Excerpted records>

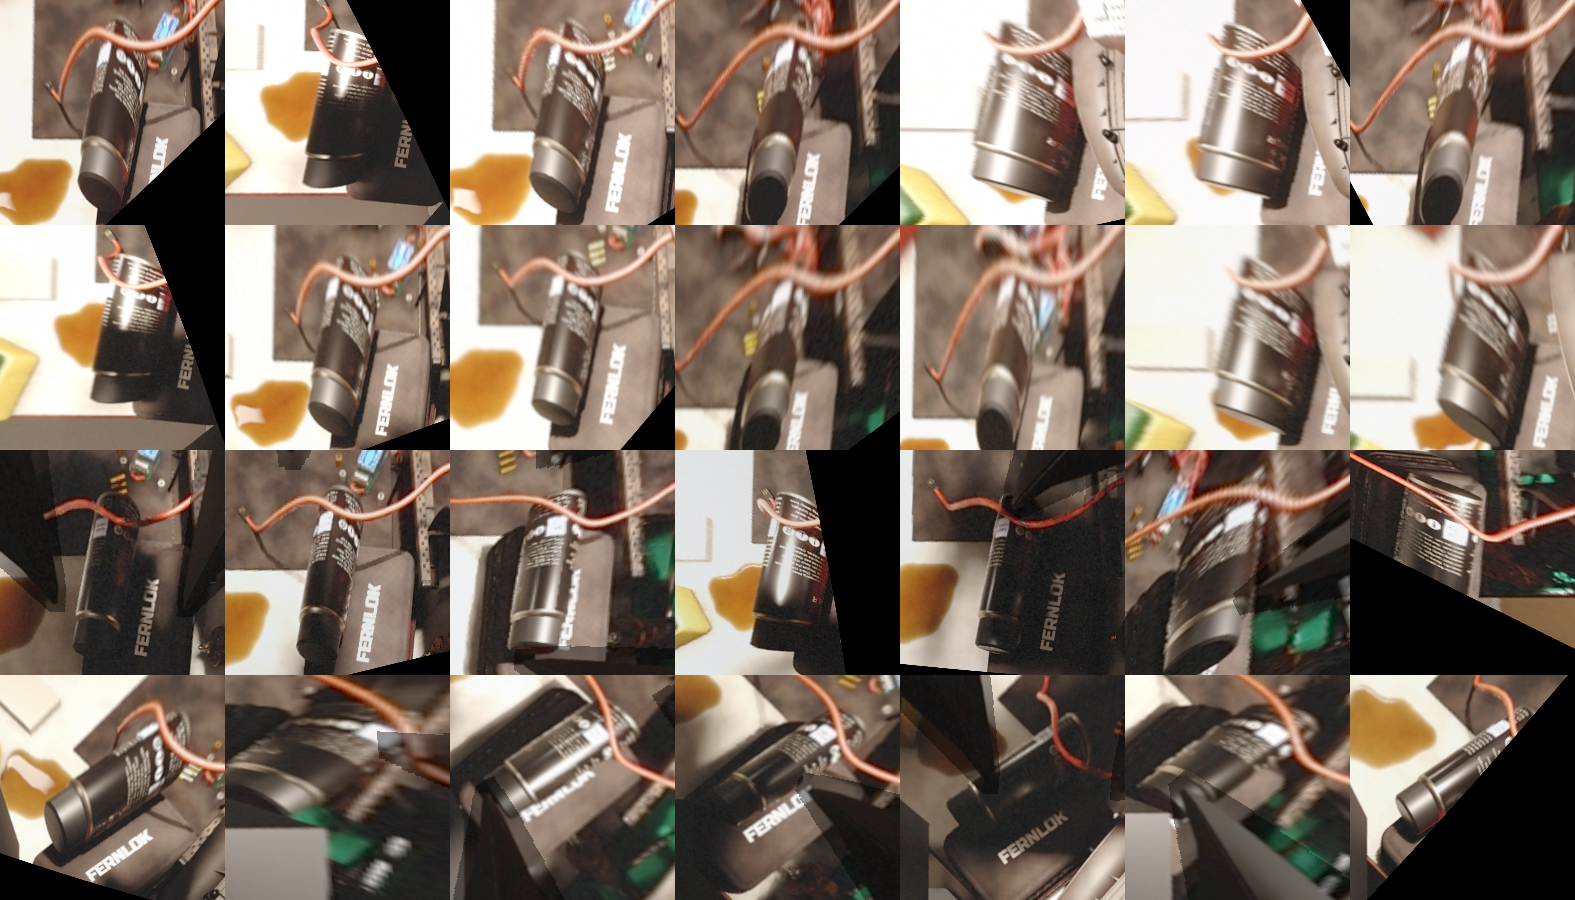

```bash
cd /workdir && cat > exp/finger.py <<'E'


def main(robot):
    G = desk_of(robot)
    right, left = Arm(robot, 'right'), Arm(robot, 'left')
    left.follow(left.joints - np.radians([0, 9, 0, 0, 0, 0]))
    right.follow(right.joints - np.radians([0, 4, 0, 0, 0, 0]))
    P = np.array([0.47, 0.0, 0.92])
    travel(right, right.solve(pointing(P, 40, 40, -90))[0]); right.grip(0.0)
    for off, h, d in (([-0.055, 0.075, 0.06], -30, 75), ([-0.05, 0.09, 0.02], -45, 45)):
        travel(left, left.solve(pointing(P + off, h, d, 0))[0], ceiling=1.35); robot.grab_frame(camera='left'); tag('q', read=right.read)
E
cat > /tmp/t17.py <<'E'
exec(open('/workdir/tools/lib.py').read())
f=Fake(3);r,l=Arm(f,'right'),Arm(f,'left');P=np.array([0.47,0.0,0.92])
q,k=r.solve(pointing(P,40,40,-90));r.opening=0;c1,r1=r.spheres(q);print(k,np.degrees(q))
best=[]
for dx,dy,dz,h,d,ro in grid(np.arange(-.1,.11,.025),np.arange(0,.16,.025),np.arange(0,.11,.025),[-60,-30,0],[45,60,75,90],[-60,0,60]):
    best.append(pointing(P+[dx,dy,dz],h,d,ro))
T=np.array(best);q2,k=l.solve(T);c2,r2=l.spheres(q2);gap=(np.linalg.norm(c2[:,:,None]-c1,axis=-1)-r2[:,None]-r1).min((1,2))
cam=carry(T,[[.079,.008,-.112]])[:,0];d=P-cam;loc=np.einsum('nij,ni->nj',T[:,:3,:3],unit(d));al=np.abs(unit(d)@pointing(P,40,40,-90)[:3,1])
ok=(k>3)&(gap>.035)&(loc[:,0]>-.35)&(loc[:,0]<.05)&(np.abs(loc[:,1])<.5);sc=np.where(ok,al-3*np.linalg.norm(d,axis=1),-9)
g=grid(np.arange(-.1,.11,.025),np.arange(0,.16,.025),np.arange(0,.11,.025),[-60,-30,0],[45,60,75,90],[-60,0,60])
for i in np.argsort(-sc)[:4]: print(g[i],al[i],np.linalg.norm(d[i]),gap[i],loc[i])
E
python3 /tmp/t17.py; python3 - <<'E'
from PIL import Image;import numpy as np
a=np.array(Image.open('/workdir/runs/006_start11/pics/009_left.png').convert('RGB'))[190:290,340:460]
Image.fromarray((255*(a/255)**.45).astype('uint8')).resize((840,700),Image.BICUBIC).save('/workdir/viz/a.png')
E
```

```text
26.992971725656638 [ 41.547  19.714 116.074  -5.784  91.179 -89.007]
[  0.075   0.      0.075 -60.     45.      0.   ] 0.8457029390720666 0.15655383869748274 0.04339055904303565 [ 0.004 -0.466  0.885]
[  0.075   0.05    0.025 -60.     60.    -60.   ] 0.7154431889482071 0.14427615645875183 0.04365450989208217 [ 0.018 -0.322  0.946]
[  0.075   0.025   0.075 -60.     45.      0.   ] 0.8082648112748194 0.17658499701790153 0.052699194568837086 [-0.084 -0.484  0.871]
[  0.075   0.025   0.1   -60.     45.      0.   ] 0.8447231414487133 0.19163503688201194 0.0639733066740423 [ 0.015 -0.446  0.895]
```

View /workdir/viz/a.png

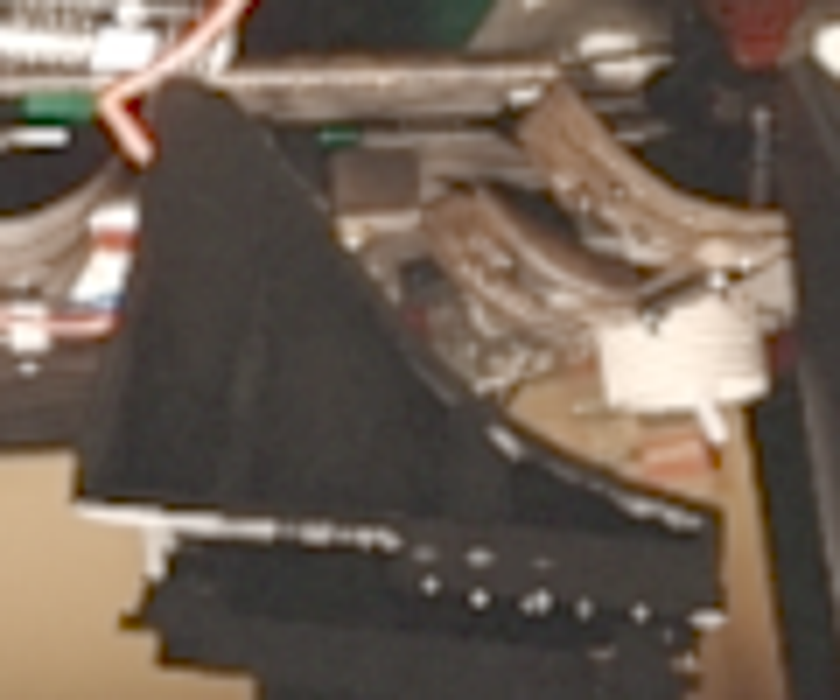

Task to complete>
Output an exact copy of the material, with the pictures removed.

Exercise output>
```bash
cd /workdir && cat > exp/finger.py <<'E'


def main(robot):
    G = desk_of(robot)
    right, left = Arm(robot, 'right'), Arm(robot, 'left')
    left.follow(left.joints - np.radians([0, 9, 0, 0, 0, 0]))
    right.follow(right.joints - np.radians([0, 4, 0, 0, 0, 0]))
    P = np.array([0.47, 0.0, 0.92])
    travel(right, right.solve(pointing(P, 40, 40, -90))[0]); right.grip(0.0)
    for off, h, d in (([-0.055, 0.075, 0.06], -30, 75), ([-0.05, 0.09, 0.02], -45, 45)):
        travel(left, left.solve(pointing(P + off, h, d, 0))[0], ceiling=1.35); robot.grab_frame(camera='left'); tag('q', read=right.read)
E
cat > /tmp/t17.py <<'E'
exec(open('/workdir/tools/lib.py').read())
f=Fake(3);r,l=Arm(f,'right'),Arm(f,'left');P=np.array([0.47,0.0,0.92])
q,k=r.solve(pointing(P,40,40,-90));r.opening=0;c1,r1=r.spheres(q);print(k,np.degrees(q))
best=[]
for dx,dy,dz,h,d,ro in grid(np.arange(-.1,.11,.025),np.arange(0,.16,.025),np.arange(0,.11,.025),[-60,-30,0],[45,60,75,90],[-60,0,60]):
    best.append(pointing(P+[dx,dy,dz],h,d,ro))
T=np.array(best);q2,k=l.solve(T);c2,r2=l.spheres(q2);gap=(np.linalg.norm(c2[:,:,None]-c1,axis=-1)-r2[:,None]-r1).min((1,2))
cam=carry(T,[[.079,.008,-.112]])[:,0];d=P-cam;loc=np.einsum('nij,ni->nj',T[:,:3,:3],unit(d));al=np.abs(unit(d)@pointing(P,40,40,-90)[:3,1])
ok=(k>3)&(gap>.035)&(loc[:,0]>-.35)&(loc[:,0]<.05)&(np.abs(loc[:,1])<.5);sc=np.where(ok,al-3*np.linalg.norm(d,axis=1),-9)
g=grid(np.arange(-.1,.11,.025),np.arange(0,.16,.025),np.arange(0,.11,.025),[-60,-30,0],[45,60,75,90],[-60,0,60])
for i in np.argsort(-sc)[:4]: print(g[i],al[i],np.linalg.norm(d[i]),gap[i],loc[i])
E
python3 /tmp/t17.py; python3 - <<'E'
from PIL import Image;import numpy as np
a=np.array(Image.open('/workdir/runs/006_start11/pics/009_left.png').convert('RGB'))[190:290,340:460]
Image.fromarray((255*(a/255)**.45).astype('uint8')).resize((840,700),Image.BICUBIC).save('/workdir/viz/a.png')
E
```

```text
26.992971725656638 [ 41.547  19.714 116.074  -5.784  91.179 -89.007]
[  0.075   0.      0.075 -60.     45.      0.   ] 0.8457029390720666 0.15655383869748274 0.04339055904303565 [ 0.004 -0.466  0.885]
[  0.075   0.05    0.025 -60.     60.    -60.   ] 0.7154431889482071 0.14427615645875183 0.04365450989208217 [ 0.018 -0.322  0.946]
[  0.075   0.025   0.075 -60.     45.      0.   ] 0.8082648112748194 0.17658499701790153 0.052699194568837086 [-0.084 -0.484  0.871]
[  0.075   0.025   0.1   -60.     45.      0.   ] 0.8447231414487133 0.19163503688201194 0.0639733066740423 [ 0.015 -0.446  0.895]
```

View /workdir/viz/a.png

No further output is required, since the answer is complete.